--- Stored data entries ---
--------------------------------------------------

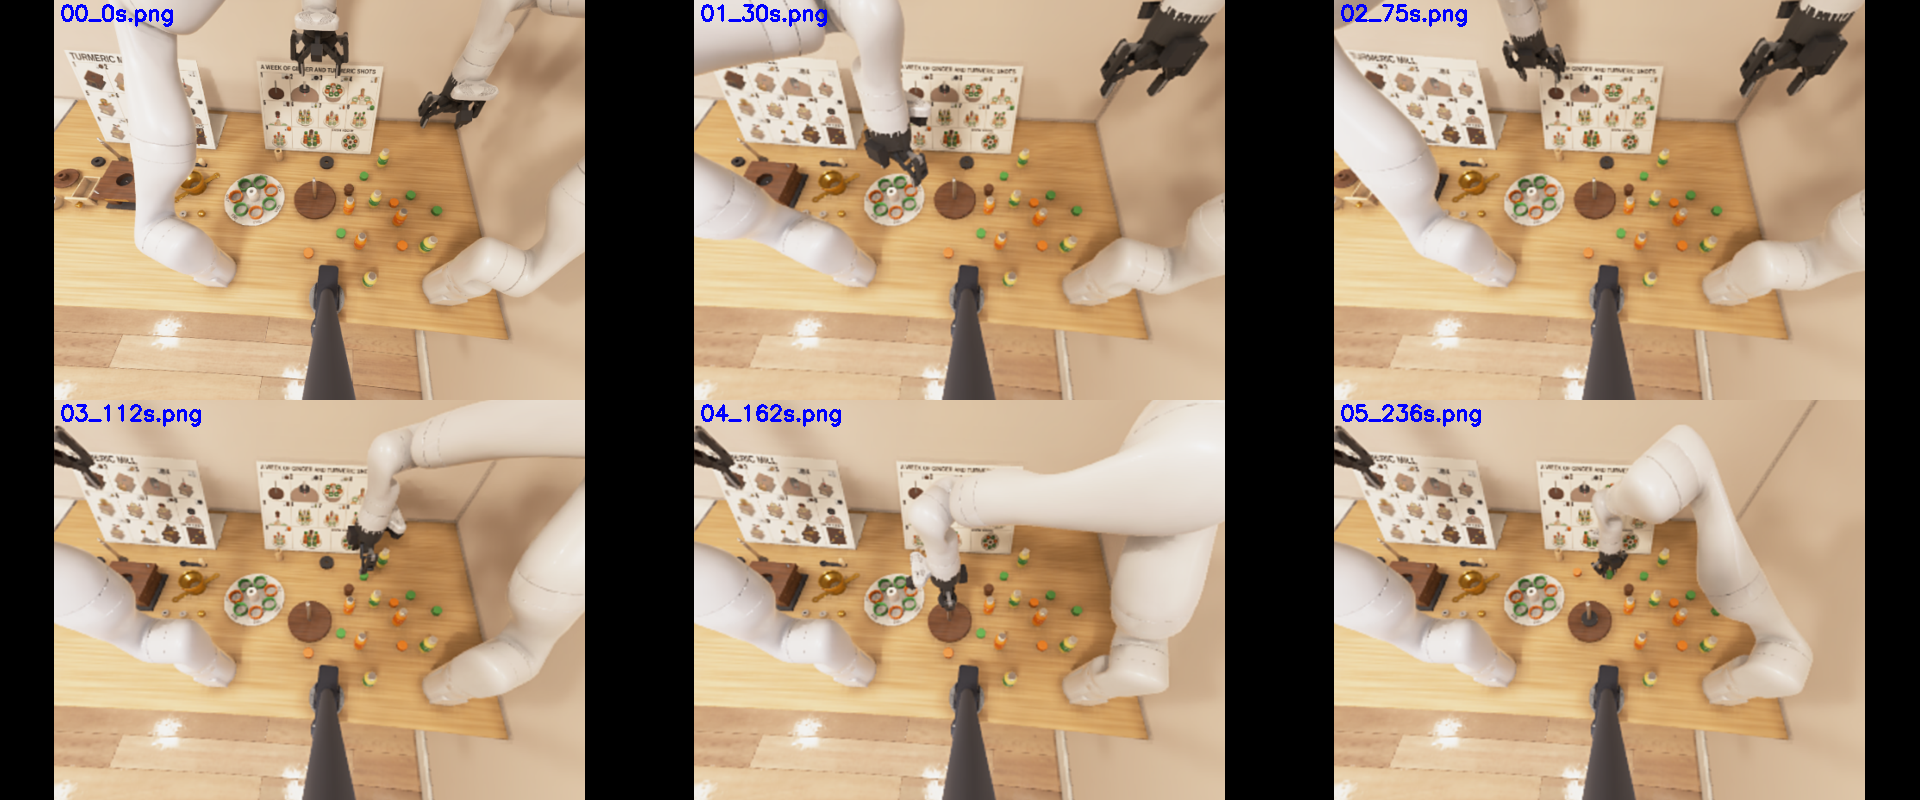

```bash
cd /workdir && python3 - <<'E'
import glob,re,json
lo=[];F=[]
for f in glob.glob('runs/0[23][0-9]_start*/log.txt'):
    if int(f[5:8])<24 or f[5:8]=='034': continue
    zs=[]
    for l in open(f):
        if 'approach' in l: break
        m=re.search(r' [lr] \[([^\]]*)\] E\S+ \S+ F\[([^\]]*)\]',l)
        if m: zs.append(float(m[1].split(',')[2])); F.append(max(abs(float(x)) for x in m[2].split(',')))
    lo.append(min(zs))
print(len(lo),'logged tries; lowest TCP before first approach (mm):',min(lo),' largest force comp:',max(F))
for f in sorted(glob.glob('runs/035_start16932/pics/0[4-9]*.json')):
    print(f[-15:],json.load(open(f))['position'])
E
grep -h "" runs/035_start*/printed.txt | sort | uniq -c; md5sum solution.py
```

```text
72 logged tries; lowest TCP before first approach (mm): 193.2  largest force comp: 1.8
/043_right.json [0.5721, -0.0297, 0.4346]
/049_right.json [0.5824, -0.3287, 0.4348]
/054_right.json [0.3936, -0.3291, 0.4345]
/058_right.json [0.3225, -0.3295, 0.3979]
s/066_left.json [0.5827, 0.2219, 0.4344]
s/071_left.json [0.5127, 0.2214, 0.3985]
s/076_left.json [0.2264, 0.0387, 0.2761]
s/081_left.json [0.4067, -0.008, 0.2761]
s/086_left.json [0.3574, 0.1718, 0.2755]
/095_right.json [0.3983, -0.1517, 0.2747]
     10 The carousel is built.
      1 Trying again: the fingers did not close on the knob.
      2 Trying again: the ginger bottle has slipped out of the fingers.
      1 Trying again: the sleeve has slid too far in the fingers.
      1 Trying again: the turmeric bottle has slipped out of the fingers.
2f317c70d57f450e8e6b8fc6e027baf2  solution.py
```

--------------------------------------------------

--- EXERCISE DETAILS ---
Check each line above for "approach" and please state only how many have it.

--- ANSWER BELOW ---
3